Monday, March 23, 2015

Schoenberg and the Dissonance: Some Background

Sometimes I forget that most of my readers are not musicologists! My post yesterday about the "emancipation of the dissonance" was an example. So today, let me fill in some of the context.

Arnold Schoenberg is one of the most interesting and complex figures in music history. I suggest reading the whole Wikipedia article as it is quite good. Schoenberg was born into the late 19th century musically dominant city of Vienna in 1874. The style of music was harmonically rich, orchestrally powerful and lengthy. The leading composers were people like Richard Strauss and Gustav Mahler. Schoenberg's early music was in this style and well-received. The prelude to his Gurre-Lieder is an example:


But Schoenberg was not content to rest there. He sensed that a huge transition was coming in music and that it was his destiny to be part of it. The fundamental change was in the whole concept of harmony. Schoenberg felt that the old strictures of the resolution of dissonance and cadence had to be overthrown if music were to progress. What I mean is that previously you could use dissonances, but they had to be resolved in a certain way and ultimately, the music had to arrive at a cadence, even if, as in the music of Richard Wagner, this was delayed for a long time.

For a while Schoenberg simply threw the rules away and wrote free music according to his instincts. An example of this stage are his Six Little Pieces, op. 19 for piano:


They are so brief because, operating purely by instinct, it is hard to create larger structures. After Schoenberg had written music like this, he strove to understand intellectually what was going on and finally came up with a way of structuring music other than with tonality. This atonal music was to be given a structure according to all the 12 chromatic notes of the scale arranged in a certain order. This was not like a melody, but rather a kind of intervallic structure that could be worked with using some age-old contrapuntal methods to create longer pieces. His Violin Concerto is an example:


What my previous post was about was the ideology that has been connected with this whole movement. A phrase used by Schoenberg, the "emancipation of the dissonance" was connected with the process. I was pointing out how misleading it is. In the original post I referred to connecting harmonic usage with the harmonic series as a misunderstanding. Let me hasten to say that this was not Schoenberg's misunderstanding, but rather of those theorists quoted in the Wikipedia article on the emancipation of the dissonance. Schoenberg was a superlative theorist and teacher apart from being such an important composer.

Now go back and read yesterday's post if you like!

4 comments:

Anonymous said...

As much as I agree with you that the *historical* development of harmony has to be found in voice leading, the *musical* explanation lies with the harmonic series.

Let me explain what I mean. You say that the third came about as a means to go from V to I. Historically it may well have been the case that a bunch of monks were not happy with their clumsy cadences and decided to throw in a third; they liked what they heard and bingo, we had a third.

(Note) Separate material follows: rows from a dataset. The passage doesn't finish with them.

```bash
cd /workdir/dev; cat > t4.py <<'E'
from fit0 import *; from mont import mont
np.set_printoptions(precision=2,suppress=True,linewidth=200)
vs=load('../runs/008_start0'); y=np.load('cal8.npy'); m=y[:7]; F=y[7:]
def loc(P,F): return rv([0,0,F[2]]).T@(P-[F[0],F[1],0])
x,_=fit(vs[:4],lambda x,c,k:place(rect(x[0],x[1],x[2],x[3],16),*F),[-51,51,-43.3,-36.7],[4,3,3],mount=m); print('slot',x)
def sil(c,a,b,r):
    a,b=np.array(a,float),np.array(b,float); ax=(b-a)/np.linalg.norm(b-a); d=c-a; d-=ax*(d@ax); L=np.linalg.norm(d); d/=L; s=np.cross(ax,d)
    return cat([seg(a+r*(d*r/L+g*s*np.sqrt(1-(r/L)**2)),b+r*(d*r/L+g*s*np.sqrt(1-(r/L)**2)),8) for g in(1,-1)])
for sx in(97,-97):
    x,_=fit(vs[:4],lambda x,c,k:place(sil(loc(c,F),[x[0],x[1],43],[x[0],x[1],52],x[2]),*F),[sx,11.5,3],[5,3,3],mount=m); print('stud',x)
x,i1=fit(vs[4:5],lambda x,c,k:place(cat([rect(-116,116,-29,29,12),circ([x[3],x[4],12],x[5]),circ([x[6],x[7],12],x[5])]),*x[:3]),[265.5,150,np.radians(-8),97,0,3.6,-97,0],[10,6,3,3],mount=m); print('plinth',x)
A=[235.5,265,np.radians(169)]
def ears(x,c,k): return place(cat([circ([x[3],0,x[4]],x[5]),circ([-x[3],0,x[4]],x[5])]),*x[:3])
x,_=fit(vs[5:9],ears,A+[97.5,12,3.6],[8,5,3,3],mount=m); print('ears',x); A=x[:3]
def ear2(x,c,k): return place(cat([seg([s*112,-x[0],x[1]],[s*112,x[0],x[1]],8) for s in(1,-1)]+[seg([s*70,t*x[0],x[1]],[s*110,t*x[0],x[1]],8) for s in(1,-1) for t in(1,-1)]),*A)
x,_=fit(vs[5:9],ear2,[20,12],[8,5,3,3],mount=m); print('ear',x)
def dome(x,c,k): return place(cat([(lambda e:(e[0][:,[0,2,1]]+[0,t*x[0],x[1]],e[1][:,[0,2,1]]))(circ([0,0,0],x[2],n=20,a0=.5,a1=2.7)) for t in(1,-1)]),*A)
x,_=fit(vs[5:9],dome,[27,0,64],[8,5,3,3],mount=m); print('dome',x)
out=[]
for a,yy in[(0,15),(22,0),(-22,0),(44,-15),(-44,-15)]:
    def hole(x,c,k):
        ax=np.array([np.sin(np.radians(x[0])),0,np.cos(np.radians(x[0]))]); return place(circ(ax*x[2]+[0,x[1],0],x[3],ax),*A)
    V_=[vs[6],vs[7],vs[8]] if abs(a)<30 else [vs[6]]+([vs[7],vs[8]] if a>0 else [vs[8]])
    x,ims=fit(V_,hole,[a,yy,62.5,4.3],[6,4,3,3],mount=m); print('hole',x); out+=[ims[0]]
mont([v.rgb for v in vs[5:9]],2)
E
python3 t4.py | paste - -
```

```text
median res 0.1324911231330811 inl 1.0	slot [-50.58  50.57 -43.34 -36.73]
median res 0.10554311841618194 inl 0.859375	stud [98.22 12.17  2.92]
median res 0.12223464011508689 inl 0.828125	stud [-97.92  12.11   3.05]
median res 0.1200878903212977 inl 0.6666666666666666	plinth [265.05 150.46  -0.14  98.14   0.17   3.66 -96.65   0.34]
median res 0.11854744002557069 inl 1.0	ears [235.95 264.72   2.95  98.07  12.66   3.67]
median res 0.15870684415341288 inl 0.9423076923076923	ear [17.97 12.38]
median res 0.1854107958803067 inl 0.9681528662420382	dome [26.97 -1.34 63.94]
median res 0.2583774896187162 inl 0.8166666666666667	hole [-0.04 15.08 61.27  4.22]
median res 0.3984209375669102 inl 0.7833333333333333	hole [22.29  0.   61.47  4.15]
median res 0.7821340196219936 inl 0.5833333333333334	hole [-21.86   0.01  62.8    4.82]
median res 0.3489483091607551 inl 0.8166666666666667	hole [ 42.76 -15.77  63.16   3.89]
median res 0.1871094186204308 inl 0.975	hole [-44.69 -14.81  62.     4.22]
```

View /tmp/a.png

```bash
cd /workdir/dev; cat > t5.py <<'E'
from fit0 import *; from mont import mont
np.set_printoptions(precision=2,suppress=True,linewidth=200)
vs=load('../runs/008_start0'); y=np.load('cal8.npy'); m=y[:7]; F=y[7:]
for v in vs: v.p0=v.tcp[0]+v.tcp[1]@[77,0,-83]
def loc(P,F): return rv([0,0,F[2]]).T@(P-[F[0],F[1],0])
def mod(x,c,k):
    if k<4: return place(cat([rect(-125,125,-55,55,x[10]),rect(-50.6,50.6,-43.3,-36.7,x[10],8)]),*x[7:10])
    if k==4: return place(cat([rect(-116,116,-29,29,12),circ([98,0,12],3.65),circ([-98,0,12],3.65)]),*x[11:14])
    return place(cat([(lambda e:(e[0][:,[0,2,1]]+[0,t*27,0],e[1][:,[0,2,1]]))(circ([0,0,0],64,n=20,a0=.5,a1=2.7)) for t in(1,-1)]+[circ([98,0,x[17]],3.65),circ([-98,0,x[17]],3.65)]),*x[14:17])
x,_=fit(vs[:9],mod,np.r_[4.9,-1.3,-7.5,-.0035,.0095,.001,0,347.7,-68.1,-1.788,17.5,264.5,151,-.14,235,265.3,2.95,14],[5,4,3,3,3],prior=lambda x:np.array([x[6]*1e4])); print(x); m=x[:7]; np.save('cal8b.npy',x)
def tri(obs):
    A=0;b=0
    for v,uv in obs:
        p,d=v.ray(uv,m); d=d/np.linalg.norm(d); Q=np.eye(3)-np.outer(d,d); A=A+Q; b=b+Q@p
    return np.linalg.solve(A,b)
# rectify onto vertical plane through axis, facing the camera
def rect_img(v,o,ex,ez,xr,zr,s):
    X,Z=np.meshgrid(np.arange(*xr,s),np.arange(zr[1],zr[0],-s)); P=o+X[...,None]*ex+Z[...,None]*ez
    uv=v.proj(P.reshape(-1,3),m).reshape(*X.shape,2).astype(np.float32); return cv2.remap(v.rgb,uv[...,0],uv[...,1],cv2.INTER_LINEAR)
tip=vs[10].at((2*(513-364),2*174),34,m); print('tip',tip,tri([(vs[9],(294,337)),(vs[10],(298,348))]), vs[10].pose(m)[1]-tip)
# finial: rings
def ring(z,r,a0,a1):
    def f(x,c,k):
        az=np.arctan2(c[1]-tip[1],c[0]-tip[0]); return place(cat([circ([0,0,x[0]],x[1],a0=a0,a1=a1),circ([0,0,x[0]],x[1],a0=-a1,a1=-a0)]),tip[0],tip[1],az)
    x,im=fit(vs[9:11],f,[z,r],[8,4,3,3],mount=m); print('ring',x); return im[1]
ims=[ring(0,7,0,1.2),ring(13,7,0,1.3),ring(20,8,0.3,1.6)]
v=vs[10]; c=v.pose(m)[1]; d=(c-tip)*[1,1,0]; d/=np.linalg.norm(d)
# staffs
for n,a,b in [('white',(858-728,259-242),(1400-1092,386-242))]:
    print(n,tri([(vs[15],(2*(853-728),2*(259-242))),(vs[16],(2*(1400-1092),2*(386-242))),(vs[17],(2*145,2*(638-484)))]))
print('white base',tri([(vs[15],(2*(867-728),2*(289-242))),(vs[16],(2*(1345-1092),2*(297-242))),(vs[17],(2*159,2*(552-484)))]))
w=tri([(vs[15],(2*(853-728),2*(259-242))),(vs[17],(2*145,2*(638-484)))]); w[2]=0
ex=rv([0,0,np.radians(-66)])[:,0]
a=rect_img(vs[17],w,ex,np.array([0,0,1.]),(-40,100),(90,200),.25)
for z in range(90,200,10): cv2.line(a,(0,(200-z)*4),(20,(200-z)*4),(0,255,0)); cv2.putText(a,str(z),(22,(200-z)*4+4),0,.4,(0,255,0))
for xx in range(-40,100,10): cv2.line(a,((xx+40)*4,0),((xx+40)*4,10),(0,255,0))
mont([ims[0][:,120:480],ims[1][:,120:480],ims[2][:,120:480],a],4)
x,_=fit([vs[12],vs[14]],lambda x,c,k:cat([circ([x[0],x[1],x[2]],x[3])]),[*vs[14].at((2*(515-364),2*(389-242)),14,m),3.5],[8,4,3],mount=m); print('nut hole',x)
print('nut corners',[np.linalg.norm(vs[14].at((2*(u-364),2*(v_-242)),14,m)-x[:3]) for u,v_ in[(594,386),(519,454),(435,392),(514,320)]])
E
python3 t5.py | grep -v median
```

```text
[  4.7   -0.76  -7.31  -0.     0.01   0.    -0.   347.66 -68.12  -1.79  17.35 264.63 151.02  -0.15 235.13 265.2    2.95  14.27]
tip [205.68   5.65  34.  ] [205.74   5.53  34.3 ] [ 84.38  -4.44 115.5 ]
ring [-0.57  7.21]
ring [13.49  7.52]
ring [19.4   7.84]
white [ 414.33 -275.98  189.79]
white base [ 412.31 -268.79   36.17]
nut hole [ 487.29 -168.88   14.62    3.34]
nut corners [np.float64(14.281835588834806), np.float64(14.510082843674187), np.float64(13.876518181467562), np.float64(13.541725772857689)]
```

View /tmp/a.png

That could well be true, so what you say may be correct, but that's a historical explanation. It begs the musical question: Why did they like it? After all, there are many ways to go from G to C? Why the third? Why not the second? The explanation is that the third is the interval between two low-numbered overtones. And that is the *only* reason the monks liked it.

In fact, why 12 notes in the chromatic scale and not say 11 or 13? Only the harmonic scale can explain that. Since all of Western harmony is based on these 12 notes, you just can't understand the origin of harmony without, well, the harmonic series.

Bryan Townsend said...

That's a very valid perspective. I could quibble and point out that in different cultures the journey from, say ^5 to ^1 (sorry, can't do the hats directly over the numbers, but I am referring to scale degrees) can be done in a lot of different ways. In flamenco, for example, it moves via the flat ^2. In Javanese and Balinese gamelan music there are lots of other possibilities that do not fall comfortably in the tempered or untempered chromatic scale of Western music.

What you say is very true of Western music. But isn't the explanation you offer also an historic one? Historically theorists in the West (going back as far as Pythagoras) have understood intervals as being derived from the harmonic overtone series. Is this true in Africa? or Asia?

Anonymous said...

You're right. I should have been more careful in teasing out the contingent factors from the psychoacoustic elements of the discussion. I believe basic harmony is universal (thirds, fourths, fifths, etc) and common to all cultures. But scales are not: they reflect both the technology of the place and the social purpose of music. The 12-note chromatic scale is not universal, even less so the diatonic scale. In the European context, I would say that the main behind it is social, especially the important of vocal music and the need for transposition, -- something that many non-Western cultures don't seem to share).

Bryan Townsend said...

I agree completely. I think that the modes and then scales in use in Western music are there because they facilitate the kind of music, harmonic and contrapuntal, that we like. Imagine the complexity of an Indian raga in multivoice counterpoint! Haven't we traded melodic complexity for larger scale harmonic structure?